Well there’s a rudimentary user charging system now, but they want some changes to that. And as I’ve mentioned, the Australian Automobile Association – which is the peak body for the motoring clubs – has called for a comprehensive look at this. So what we’re going to do is have a look at it. Certainly we need to have a detailed look at it. But there won’t be any change here unless governments – and I do emphasis both Commonwealth and state and territory governments – are persuaded that the outcome would be a system that was fairer, that produced better roads that helped people get around more easily, that reduced congestion. So we need to have a look at our current system, understand how it works, improve public awareness of how it works because as I say the majority of people either don’t know they’re paying a fuel excise or don’t know what the rate is.

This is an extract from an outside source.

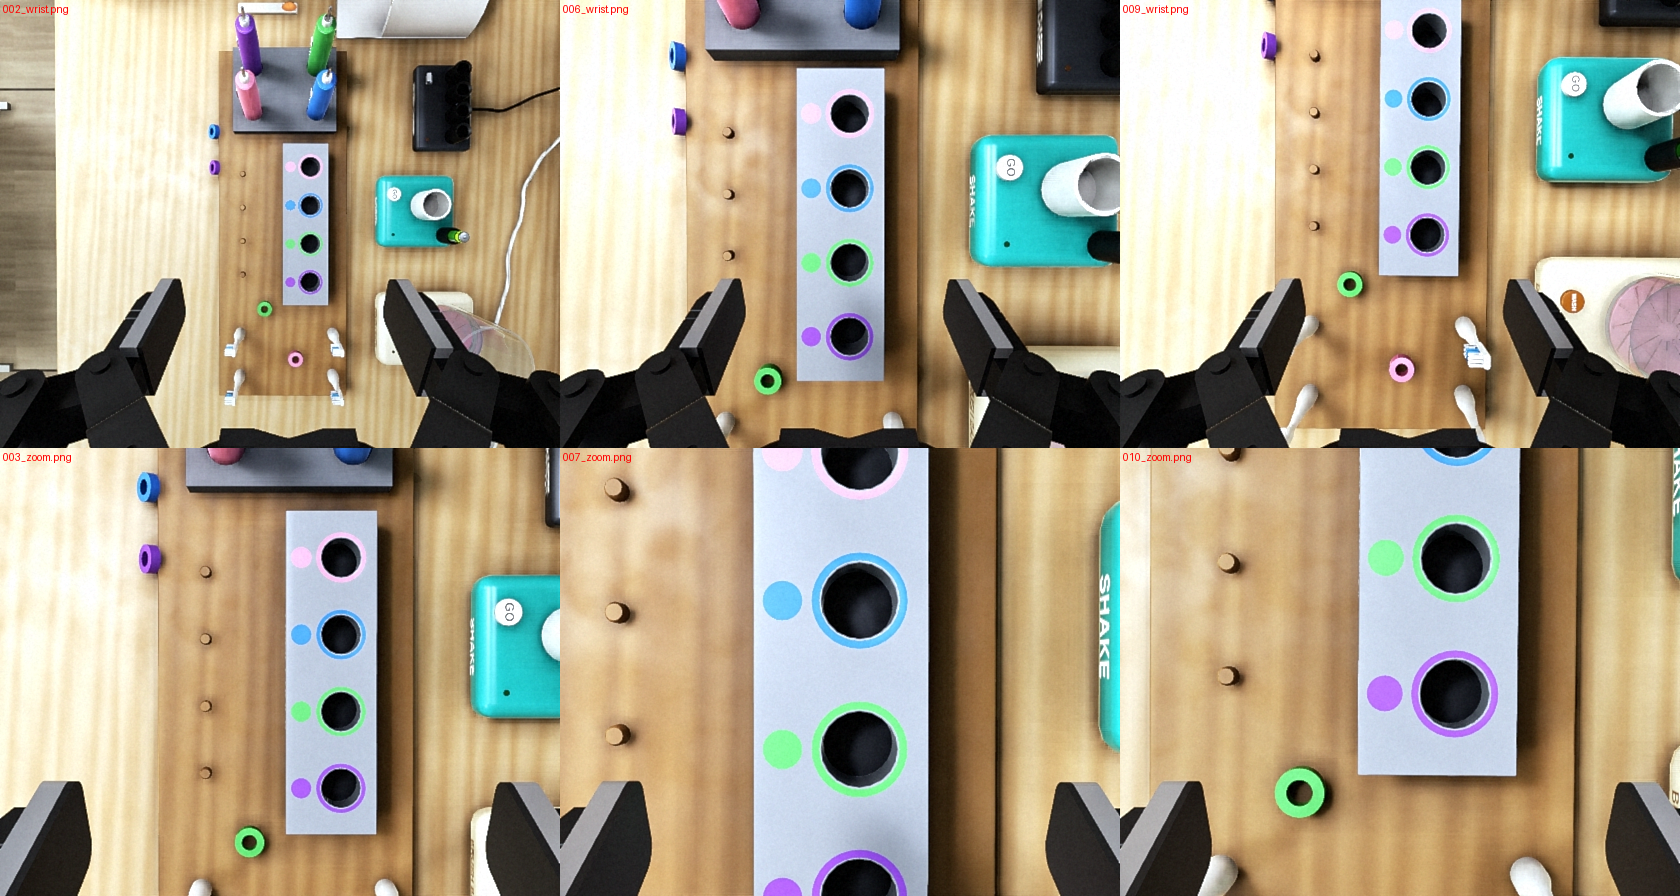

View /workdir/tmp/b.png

But the key test is whether you could deliver a better outcome. And that’s really what all of the recommendations of these 78 recommendations looking at a whole range of infrastructure issues in Australia- Infrastructure Australia’s 15 Year Plan have directed at. We’re accepting the majority of the recommendations. There are also things like working with state governments to develop urban rail plans for our five largest cities and developing a data collection and dissemination plan to improve the collection of data across the infrastructure sector.

FRAN KELLY:

Okay. I want to come back to rail, but just briefly, I mean presumably - perhaps this is a case too of technology catching up with the ideas of the Henry Tax Committee and others – which were a long time ago now – because we have GPS tracking, it’s so efficient we can actually easily work out where cars are on the road and when and that allows this to happen. But it is about better funding models too. And of the $15 billion collected every year from fuel excise, according to the motoring organisations, less than half of that is returned to building or maintaining roads. If there was a road user charge would every dollar be spent on roads?

PAUL FLETCHER:

Certainly one of the arguments that is made here is that if you had a more direct user charging system, there’d be a more direct connection between what people pay to use roads and then how that money gets spent. And also that it would more directly reflect where people are travelling; so that decisions about which roads get upgraded, where new investments were made, would be more directly responsive to travel patterns.

FRAN KELLY:

And also travel patterns might change because of costs so people might change then that would help with congestion?

PAUL FLETCHER:

Well these are all questions that we need to understand better. I think the honest answer is we don’t know the answer in practical terms yet. There’s a lot of theory around this. What we want to do is have a very comprehensive study that starts with really explaining to Australians how the present system works, what some of its strengths are, what some of its weaknesses are; and then looking at whether there would be ways of delivering better roads, a fairer system, reduced congestion. These are all things that we would need to be satisfied of if there were to be any change and certainly any change is going to be a 10 to 15-year journey. But what we are announcing today is a significant study that will be led by an eminent Australian that will look into the potential benefits and impacts of road user charging. That’s one of several key responses that we’ll be announcing today to Infrastructure Australia’s 15 Year Plan. As I mentioned, also we’ll be looking at a national freight and supply chain strategy to understand how freight moves around the country. So a whole range of issues in infrastructure.

FRAN KELLY:

I know I said I’d get to rail but we are out of time, so we might have to do that another time. But importantly the key headliner here is developing urban rail plans for our five big cities, so we’ll hear more about that I’m sure.

Minister, thank you very much for joining us.

PAUL FLETCHER:

Thanks Fran.

FRAN KELLY:

Paul Fletcher is the Minister for Major Projects.